Statutory PAYGO and Budget Reconciliation Legislation

Statutory PAYGO and Budget Reconciliation Legislation
June 12, 2025 (IN12564)

This Insight provides a brief overview of statutory PAYGO, its application to reconciliation legislation, and the ways in which it has been addressed in relation to previously enacted budget reconciliation legislation.

Overview of PAYGO

In February 2010, the Statutory Pay-As-You-Go Act of 2010 (P.L. 111-139) was enacted establishing a budget enforcement mechanism commonly referred to as "Statutory PAYGO." According to Section 2 of the act, it is generally intended to "enforce a rule of budget neutrality on new revenue and direct spending legislation" based on the net effect of all such legislation on cumulative deficits over five- and 10-year periods. To enforce Statutory PAYGO, the Office of Management and Budget (OMB) is required to record the budgetary effects of newly enacted revenue and direct spending legislation on two separate scorecards: one that covers a five-year period and one that covers a 10-year period. The budgetary effect of PAYGO measures is determined by statements inserted into the Congressional Record by the chairmen of the House and Senate Budget Committees and referenced in the text of the measures. If this procedure is not followed, the budgetary effect of the measure is determined by OMB.

Each year, OMB is required to issue an annual PAYGO report not later than 14 days (excluding weekends and holidays) after Congress adjourns to end a session. If the net effect of all PAYGO legislation is an increase in the deficit, the President must issue a sequestration order that automatically implements across-the-board cuts to non-exempt direct spending programs to compensate for the amount of the debit. Section 11 of the act exempts some direct spending programs and activities from sequestration, such as Social Security and Medicaid. Medicare is limited to a 4% cut. (To see a list of non-exempt direct spending programs that might be affected by sequestration under Statutory PAYGO, see the this OMB report to Congress for FY2026.)

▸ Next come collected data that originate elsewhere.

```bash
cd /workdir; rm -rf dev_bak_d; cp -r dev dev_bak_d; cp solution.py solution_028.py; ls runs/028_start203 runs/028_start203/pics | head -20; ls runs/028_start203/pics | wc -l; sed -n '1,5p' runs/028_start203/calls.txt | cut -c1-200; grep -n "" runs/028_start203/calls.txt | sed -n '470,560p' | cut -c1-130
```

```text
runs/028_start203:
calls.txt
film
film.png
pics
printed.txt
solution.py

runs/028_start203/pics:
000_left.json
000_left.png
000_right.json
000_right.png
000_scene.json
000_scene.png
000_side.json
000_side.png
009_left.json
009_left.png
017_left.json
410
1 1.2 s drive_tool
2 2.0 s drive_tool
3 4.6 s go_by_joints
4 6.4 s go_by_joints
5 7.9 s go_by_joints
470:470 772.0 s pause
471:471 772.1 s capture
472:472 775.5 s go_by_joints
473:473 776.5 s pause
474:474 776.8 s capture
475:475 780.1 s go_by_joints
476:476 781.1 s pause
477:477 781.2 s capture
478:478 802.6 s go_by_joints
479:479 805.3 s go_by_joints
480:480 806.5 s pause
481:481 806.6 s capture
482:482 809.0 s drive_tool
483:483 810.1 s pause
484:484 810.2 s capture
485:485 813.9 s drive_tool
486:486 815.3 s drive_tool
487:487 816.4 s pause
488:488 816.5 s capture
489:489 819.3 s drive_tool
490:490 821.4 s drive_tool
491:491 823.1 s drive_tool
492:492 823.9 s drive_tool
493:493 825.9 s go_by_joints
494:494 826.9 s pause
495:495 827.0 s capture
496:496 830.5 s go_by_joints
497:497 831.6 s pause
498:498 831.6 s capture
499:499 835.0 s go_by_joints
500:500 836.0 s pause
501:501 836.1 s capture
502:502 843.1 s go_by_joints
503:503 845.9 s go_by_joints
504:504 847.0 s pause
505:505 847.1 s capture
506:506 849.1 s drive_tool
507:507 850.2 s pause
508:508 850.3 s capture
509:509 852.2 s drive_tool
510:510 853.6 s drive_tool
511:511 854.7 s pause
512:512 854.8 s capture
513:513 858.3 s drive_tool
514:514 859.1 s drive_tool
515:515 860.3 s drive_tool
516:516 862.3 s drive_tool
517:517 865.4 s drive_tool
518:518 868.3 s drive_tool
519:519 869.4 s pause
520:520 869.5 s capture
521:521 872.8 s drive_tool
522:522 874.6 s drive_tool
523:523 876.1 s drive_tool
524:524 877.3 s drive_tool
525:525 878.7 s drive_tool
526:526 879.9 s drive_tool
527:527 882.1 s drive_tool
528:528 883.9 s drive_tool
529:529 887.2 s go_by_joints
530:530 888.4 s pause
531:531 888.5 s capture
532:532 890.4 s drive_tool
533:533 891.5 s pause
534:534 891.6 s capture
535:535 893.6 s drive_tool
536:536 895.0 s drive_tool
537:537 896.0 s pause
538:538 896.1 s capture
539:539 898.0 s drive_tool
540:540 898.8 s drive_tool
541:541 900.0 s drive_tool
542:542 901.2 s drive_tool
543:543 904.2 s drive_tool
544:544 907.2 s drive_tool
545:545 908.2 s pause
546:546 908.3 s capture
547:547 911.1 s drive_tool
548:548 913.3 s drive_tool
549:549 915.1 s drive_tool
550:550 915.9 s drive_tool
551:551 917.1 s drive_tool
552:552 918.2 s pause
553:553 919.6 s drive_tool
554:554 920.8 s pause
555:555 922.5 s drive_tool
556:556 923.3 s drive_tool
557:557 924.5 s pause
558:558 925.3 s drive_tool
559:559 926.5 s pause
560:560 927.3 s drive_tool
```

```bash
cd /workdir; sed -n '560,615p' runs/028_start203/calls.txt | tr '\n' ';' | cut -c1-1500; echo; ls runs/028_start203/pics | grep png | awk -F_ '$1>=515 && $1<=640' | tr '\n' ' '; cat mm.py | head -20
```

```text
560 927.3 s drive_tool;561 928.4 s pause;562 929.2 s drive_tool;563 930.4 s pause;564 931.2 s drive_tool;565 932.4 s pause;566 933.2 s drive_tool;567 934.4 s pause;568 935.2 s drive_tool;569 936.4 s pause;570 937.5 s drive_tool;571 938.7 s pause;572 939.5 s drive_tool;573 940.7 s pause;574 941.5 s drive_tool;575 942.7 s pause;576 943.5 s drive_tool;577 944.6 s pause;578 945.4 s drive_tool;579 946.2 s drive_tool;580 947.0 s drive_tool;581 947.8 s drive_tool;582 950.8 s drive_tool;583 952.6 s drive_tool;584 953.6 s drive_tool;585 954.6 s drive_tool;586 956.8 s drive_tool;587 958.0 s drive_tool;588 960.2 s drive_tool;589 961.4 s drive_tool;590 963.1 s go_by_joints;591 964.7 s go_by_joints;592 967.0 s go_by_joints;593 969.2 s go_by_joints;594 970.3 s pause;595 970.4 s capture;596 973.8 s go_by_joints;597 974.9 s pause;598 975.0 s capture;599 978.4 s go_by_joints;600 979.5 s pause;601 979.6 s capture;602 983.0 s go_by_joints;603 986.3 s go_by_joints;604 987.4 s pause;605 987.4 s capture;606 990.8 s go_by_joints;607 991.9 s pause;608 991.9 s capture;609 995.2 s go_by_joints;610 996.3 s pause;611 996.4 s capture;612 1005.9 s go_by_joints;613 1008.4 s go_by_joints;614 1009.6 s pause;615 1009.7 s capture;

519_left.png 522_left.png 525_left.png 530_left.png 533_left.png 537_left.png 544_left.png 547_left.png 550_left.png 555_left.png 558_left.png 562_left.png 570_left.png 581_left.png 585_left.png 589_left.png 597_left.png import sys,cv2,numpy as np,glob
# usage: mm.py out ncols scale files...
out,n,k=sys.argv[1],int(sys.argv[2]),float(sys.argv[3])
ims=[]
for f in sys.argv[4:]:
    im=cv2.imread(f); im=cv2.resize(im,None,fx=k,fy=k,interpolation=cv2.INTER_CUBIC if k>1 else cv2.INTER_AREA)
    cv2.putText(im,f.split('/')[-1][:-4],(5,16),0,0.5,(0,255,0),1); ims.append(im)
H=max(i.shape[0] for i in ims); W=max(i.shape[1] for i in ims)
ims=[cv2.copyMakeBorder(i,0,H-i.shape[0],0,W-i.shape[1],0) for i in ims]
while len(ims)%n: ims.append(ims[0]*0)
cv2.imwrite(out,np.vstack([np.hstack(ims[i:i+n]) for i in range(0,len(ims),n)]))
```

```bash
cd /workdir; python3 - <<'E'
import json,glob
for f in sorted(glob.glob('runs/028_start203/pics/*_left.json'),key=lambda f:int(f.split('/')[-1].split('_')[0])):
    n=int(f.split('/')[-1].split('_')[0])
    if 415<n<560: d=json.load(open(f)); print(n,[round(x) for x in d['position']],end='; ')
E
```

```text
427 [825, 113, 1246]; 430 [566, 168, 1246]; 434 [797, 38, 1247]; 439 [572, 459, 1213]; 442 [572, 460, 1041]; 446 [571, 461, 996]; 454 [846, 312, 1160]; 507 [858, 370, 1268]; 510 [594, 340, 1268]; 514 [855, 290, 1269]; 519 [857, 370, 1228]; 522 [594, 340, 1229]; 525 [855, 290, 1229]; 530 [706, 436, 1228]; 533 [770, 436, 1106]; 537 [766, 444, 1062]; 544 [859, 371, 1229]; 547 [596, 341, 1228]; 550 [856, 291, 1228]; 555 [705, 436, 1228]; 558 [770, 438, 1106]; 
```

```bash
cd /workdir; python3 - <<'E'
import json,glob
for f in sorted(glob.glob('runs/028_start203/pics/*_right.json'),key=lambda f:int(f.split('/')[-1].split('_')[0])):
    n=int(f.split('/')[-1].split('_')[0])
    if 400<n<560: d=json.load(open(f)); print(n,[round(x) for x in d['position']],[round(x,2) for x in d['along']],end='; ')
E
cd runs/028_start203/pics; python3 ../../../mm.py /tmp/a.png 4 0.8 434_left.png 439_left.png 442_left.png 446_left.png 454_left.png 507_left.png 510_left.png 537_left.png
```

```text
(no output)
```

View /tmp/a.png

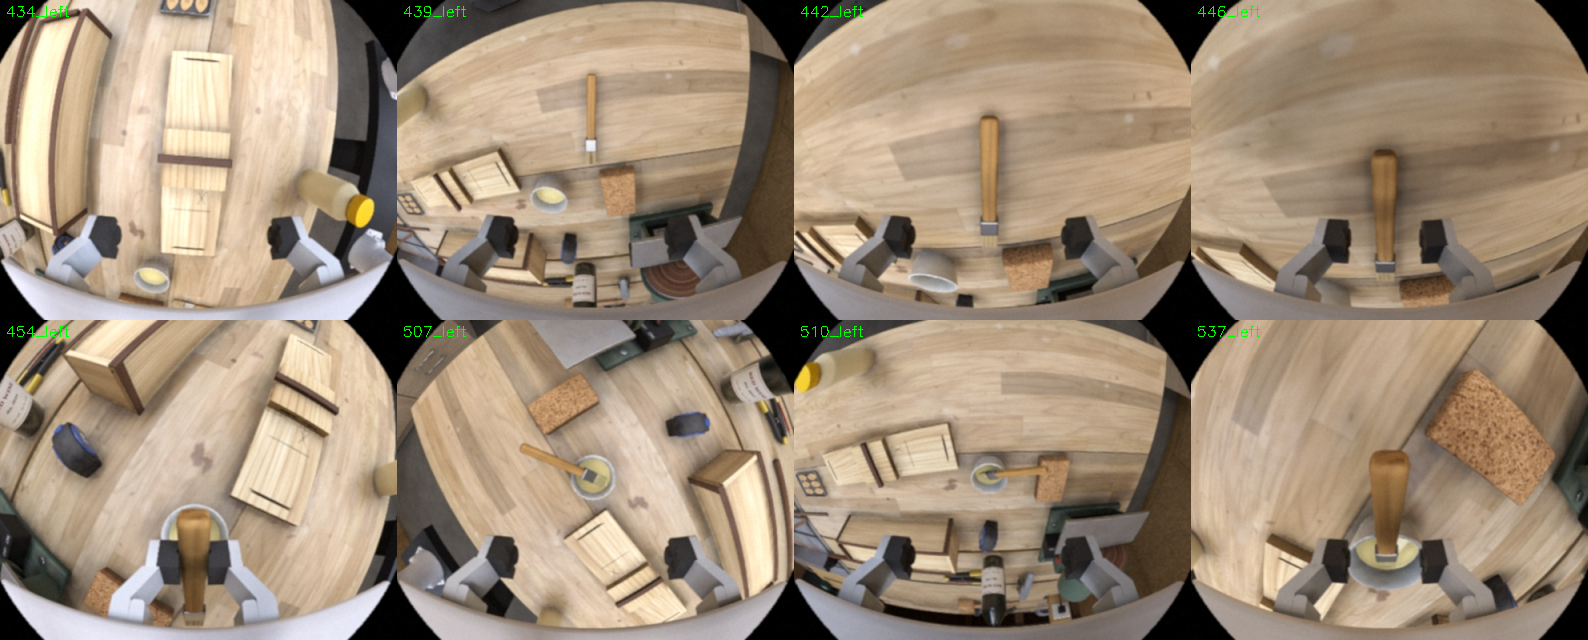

When legislation is enacted that is projected to increase the deficit, the text of the legislation will often include a provision exempting the legislation's budgetary effects from OMB's PAYGO scorecard. For example, Section 3106 of P.L. 119-4, the FY2025 full-year continuing resolution, stated, "The budgetary effects of divisions B and C shall not be entered on either PAYGO scorecard maintained pursuant to section 4(d) of the Statutory Pay-As-You Go Act of 2010." Such a provision could be considered extraneous if it was to be included in a reconciliation bill, however.

PAYGO and Reconciliation

When Congress considers legislation pursuant to the reconciliation process, Section 313(b) of the Congressional Budget Act (known as the Byrd rule) prohibits language that does not produce a change in outlays or revenues. Therefore, the inclusion of such a provision could potentially be subject to a point of order that would require the support of 60 Senators for a waiver.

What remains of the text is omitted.